Une stratégie solide combine les fonctions OneDrive avec une copie séparée et des tests de restauration simples.

Distinguer synchronisation, copie et versioning

OneDrive est d’abord un système de synchronisation : Microsoft indique que les fichiers circulent entre l’ordinateur et le cloud pour rester accessibles depuis plusieurs appareils et le site OneDrive. Lorsqu’un élément est ajouté, modifié ou supprimé dans le dossier OneDrive, le changement est répercuté en ligne, et l’inverse est également vrai. Cette continuité est pratique au quotidien, mais elle ne crée pas automatiquement une copie indépendante de chaque état du fichier.

Je distingue donc trois notions. La synchronisation maintient plusieurs emplacements cohérents. Une copie indépendante reste disponible même si une erreur se propage dans l’espace synchronisé. Le versioning permet de revenir à certaines versions antérieures : Microsoft documente un historique des versions pour les fichiers OneDrive, avec une conservation annoncée de trente jours. Pour un compte professionnel ou scolaire, l’administrateur peut toutefois désactiver le versioning. Ces fonctions se complètent, mais ne couvrent pas exactement le même risque.

Avant de considérer OneDrive comme votre sauvegarde, choisissez un document important et identifiez concrètement ses emplacements : seulement dans le cloud, téléchargé sur le PC, ou copié sur un autre support qui n’est pas synchronisé. Compter deux icônes du même fichier ne suffit pas si une suppression ou une modification peut atteindre les deux. Le bon diagnostic commence par ce plan réel, pas par le nom commercial affiché dans Windows.

Dire que OneDrive « n’est pas une sauvegarde » serait trop absolu : il fournit des fonctions de récupération utiles. Le présenter comme l’unique sauvegarde serait tout aussi trompeur, car synchronisation, rétention et copie indépendante répondent à des incidents différents.

Expliquer la propagation des suppressions

La suppression est le test qui révèle le mieux la différence entre synchronisation et sauvegarde indépendante. Microsoft précise que supprimer depuis l’appareil un fichier OneDrive uniquement en ligne le supprime aussi de OneDrive en ligne et des autres appareils synchronisés. Ce comportement est cohérent avec la fonction : les emplacements doivent refléter la même bibliothèque, y compris lorsqu’un élément disparaît.

Une récupération reste parfois possible depuis la corbeille OneDrive. Pour un compte Microsoft personnel, Microsoft annonce que les éléments y sont automatiquement supprimés trente jours après leur placement. Un fichier uniquement en ligne supprimé n’apparaît pas dans la corbeille locale de l’ordinateur ; il faut examiner la corbeille OneDrive sur le Web.
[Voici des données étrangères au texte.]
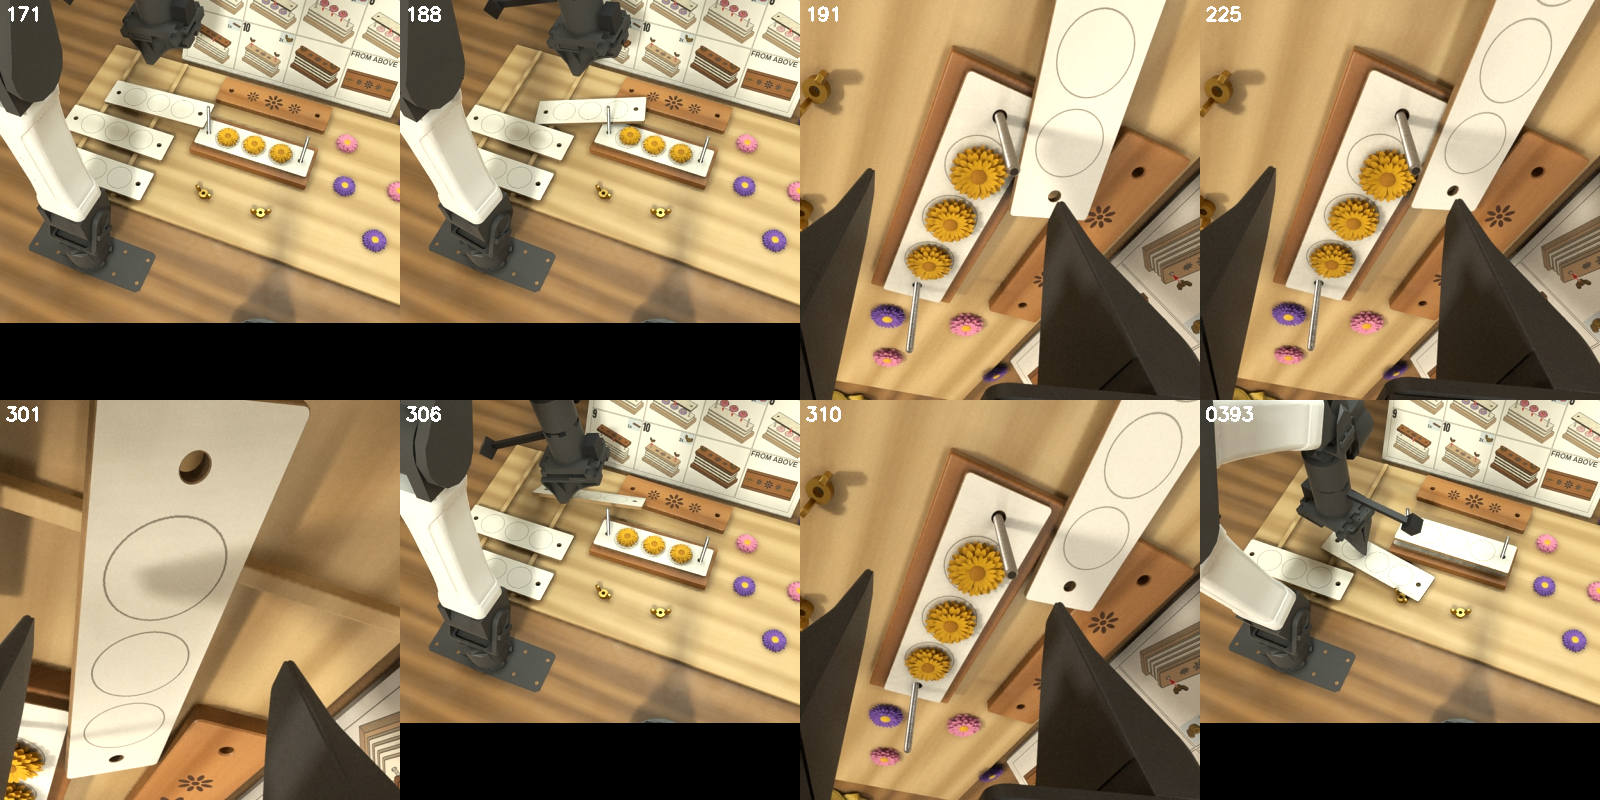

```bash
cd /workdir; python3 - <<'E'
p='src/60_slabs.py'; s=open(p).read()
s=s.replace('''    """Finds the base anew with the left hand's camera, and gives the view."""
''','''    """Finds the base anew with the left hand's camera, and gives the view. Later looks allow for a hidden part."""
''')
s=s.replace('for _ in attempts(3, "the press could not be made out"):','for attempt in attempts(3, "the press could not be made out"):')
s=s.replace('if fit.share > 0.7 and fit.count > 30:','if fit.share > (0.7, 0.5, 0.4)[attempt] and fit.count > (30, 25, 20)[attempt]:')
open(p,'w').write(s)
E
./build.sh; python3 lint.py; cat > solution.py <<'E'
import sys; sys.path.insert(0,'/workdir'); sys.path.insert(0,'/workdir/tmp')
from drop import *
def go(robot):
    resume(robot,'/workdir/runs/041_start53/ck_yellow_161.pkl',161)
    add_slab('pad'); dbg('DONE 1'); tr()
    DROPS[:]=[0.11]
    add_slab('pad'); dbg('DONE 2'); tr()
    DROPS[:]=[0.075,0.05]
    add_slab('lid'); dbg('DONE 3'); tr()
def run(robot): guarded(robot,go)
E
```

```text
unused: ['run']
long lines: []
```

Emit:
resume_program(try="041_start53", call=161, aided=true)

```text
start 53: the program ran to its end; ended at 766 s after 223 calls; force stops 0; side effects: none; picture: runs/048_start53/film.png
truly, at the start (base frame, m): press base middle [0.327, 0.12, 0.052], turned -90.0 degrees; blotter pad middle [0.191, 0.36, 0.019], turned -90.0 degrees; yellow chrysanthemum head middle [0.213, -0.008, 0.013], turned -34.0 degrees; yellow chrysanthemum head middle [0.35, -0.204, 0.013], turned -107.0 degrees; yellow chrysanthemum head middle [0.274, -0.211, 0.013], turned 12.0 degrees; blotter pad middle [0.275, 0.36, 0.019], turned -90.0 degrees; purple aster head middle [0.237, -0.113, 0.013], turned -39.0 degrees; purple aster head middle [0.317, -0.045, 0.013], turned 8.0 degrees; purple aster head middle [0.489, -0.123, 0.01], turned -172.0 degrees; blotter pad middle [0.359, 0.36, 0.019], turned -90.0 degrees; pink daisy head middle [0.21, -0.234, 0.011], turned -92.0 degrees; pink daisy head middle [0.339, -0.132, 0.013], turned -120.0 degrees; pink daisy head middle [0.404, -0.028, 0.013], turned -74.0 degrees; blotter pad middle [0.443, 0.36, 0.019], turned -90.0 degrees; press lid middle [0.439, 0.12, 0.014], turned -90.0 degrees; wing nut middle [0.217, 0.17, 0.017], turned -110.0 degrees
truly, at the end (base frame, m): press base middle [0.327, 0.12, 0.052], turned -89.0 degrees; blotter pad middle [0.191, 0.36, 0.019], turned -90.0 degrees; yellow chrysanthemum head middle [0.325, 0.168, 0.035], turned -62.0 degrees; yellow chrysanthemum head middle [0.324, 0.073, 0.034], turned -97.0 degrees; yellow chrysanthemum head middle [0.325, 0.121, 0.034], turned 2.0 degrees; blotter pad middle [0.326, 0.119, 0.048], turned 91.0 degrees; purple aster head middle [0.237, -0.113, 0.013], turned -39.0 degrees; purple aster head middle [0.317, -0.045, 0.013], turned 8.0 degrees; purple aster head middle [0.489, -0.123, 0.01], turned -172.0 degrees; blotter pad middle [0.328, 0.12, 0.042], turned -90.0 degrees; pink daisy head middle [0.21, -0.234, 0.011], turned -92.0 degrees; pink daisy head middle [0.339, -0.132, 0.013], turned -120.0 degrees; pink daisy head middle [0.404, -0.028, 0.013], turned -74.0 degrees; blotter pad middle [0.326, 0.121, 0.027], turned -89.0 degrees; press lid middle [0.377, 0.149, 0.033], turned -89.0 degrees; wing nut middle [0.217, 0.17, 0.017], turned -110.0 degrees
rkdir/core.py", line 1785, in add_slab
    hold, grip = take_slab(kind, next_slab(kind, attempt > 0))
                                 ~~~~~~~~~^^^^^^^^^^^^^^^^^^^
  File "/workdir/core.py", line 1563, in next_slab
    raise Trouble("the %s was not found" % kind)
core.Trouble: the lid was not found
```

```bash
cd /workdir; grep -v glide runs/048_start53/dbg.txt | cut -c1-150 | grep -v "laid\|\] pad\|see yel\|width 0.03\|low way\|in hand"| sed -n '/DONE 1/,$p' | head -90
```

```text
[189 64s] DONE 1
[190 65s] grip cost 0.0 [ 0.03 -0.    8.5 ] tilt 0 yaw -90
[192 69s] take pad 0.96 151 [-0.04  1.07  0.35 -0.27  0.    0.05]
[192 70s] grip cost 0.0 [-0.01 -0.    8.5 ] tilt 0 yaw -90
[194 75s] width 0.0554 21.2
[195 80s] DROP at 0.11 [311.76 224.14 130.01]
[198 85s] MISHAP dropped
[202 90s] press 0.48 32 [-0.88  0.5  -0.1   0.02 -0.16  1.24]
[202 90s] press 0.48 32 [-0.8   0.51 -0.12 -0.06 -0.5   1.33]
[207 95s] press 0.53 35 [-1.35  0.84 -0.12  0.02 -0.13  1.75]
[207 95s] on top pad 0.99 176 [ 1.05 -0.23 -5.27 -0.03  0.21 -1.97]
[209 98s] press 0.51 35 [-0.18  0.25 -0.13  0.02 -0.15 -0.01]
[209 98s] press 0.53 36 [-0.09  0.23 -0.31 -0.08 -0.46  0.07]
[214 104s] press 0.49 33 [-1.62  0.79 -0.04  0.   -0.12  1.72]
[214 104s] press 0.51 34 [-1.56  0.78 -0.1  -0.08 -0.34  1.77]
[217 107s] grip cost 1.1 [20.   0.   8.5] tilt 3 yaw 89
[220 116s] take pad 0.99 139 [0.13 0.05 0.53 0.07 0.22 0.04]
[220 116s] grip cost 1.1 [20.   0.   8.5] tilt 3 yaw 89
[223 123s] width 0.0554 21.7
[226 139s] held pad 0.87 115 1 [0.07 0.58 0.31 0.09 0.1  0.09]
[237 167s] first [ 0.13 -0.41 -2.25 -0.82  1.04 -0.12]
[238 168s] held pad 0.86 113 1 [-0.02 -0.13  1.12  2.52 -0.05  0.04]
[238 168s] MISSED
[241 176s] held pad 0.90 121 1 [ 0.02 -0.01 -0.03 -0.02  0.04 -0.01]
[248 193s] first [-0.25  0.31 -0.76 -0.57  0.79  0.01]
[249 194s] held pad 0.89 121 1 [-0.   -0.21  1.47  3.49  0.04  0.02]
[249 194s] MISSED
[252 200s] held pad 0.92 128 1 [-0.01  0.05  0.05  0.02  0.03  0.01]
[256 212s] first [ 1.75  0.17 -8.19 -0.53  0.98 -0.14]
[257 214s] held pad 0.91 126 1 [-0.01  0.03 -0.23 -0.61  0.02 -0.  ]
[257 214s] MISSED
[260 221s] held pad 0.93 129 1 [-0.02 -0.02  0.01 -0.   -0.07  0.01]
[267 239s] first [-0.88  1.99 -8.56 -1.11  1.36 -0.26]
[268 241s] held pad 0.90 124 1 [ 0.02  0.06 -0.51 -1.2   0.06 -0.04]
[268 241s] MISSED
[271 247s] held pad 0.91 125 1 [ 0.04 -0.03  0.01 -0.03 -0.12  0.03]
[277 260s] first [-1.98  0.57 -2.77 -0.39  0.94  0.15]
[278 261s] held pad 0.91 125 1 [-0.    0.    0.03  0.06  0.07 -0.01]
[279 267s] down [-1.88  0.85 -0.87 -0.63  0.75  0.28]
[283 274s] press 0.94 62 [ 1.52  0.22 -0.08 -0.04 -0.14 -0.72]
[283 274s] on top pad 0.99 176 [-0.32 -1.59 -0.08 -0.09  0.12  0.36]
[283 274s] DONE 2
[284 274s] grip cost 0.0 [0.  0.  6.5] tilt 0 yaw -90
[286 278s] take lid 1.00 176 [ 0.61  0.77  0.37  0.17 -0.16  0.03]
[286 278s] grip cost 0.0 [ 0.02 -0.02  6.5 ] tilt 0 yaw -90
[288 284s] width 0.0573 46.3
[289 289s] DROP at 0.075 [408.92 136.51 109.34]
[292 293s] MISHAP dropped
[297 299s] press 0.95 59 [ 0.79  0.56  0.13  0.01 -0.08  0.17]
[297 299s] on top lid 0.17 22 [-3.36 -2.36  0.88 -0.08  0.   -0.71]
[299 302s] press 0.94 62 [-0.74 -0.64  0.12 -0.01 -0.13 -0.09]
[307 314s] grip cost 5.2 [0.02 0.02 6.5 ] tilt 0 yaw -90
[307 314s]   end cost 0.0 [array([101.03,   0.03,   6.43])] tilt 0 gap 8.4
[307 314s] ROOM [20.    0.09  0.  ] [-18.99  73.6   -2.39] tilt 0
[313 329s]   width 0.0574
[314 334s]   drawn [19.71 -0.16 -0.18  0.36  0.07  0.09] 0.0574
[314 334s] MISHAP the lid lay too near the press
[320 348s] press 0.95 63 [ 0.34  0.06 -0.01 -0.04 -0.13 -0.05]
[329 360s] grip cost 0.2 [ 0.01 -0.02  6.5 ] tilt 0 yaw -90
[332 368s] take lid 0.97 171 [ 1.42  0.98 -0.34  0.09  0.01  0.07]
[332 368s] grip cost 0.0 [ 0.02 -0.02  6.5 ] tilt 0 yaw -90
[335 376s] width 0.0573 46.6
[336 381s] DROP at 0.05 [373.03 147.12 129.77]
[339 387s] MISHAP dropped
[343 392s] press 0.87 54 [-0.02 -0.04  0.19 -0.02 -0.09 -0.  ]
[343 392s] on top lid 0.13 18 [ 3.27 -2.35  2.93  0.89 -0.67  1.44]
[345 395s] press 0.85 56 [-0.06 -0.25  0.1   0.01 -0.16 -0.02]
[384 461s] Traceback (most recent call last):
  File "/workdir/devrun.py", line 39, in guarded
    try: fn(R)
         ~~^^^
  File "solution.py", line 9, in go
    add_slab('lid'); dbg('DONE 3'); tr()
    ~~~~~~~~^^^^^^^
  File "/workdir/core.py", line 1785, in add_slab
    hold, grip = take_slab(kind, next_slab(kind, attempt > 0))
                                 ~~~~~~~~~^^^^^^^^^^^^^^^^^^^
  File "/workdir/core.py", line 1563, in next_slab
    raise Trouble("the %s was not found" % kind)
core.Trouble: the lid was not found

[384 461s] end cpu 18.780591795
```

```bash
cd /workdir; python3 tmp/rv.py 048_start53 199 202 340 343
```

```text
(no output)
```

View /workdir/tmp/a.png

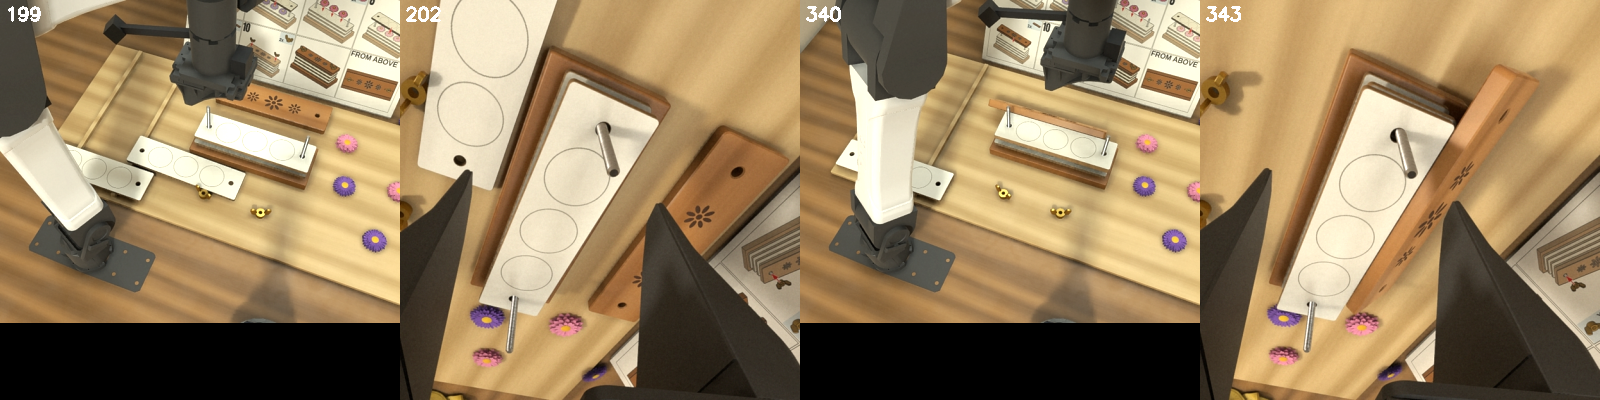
Cette fenêtre ne doit pas devenir une promesse : une suppression définitive de la corbeille ne peut pas être annulée par la restauration générale de OneDrive.

  • Arrêtez les suppressions en série dès qu’un résultat inattendu apparaît.
  • Vérifiez le bon compte Microsoft avant de conclure qu’un fichier manque.
  • Consultez la corbeille OneDrive et la corbeille locale selon le type de fichier.
  • Restaurez d’abord vers un emplacement contrôlé et vérifiez que le fichier s’ouvre.

Pour les photos et documents importants, je préfère une deuxième copie que OneDrive ne peut pas modifier automatiquement : par exemple un support externe utilisé selon une routine claire, puis déconnecté. Cette séparation protège mieux contre une erreur humaine répétée ou une modification qui se synchronise avant que vous ne la remarquiez.

Traiter les fichiers à la demande

Les fichiers à la demande compliquent le comptage des copies. Microsoft indique qu’un fichier uniquement en ligne apparaît dans l’Explorateur de fichiers, mais n’occupe pas l’espace de stockage du PC et ne peut pas être ouvert sans connexion. Sa présence visible dans un dossier n’est donc pas la preuve qu’une copie complète existe sur le disque interne.

À l’inverse, un fichier marqué pour être toujours conservé sur l’appareil est téléchargé, occupe de l’espace et reste accessible hors connexion. Cela améliore la disponibilité locale, mais cette copie demeure dans l’ensemble synchronisé : une suppression peut encore se propager. « Disponible hors ligne » et « sauvegardé indépendamment » ne veulent pas dire la même chose.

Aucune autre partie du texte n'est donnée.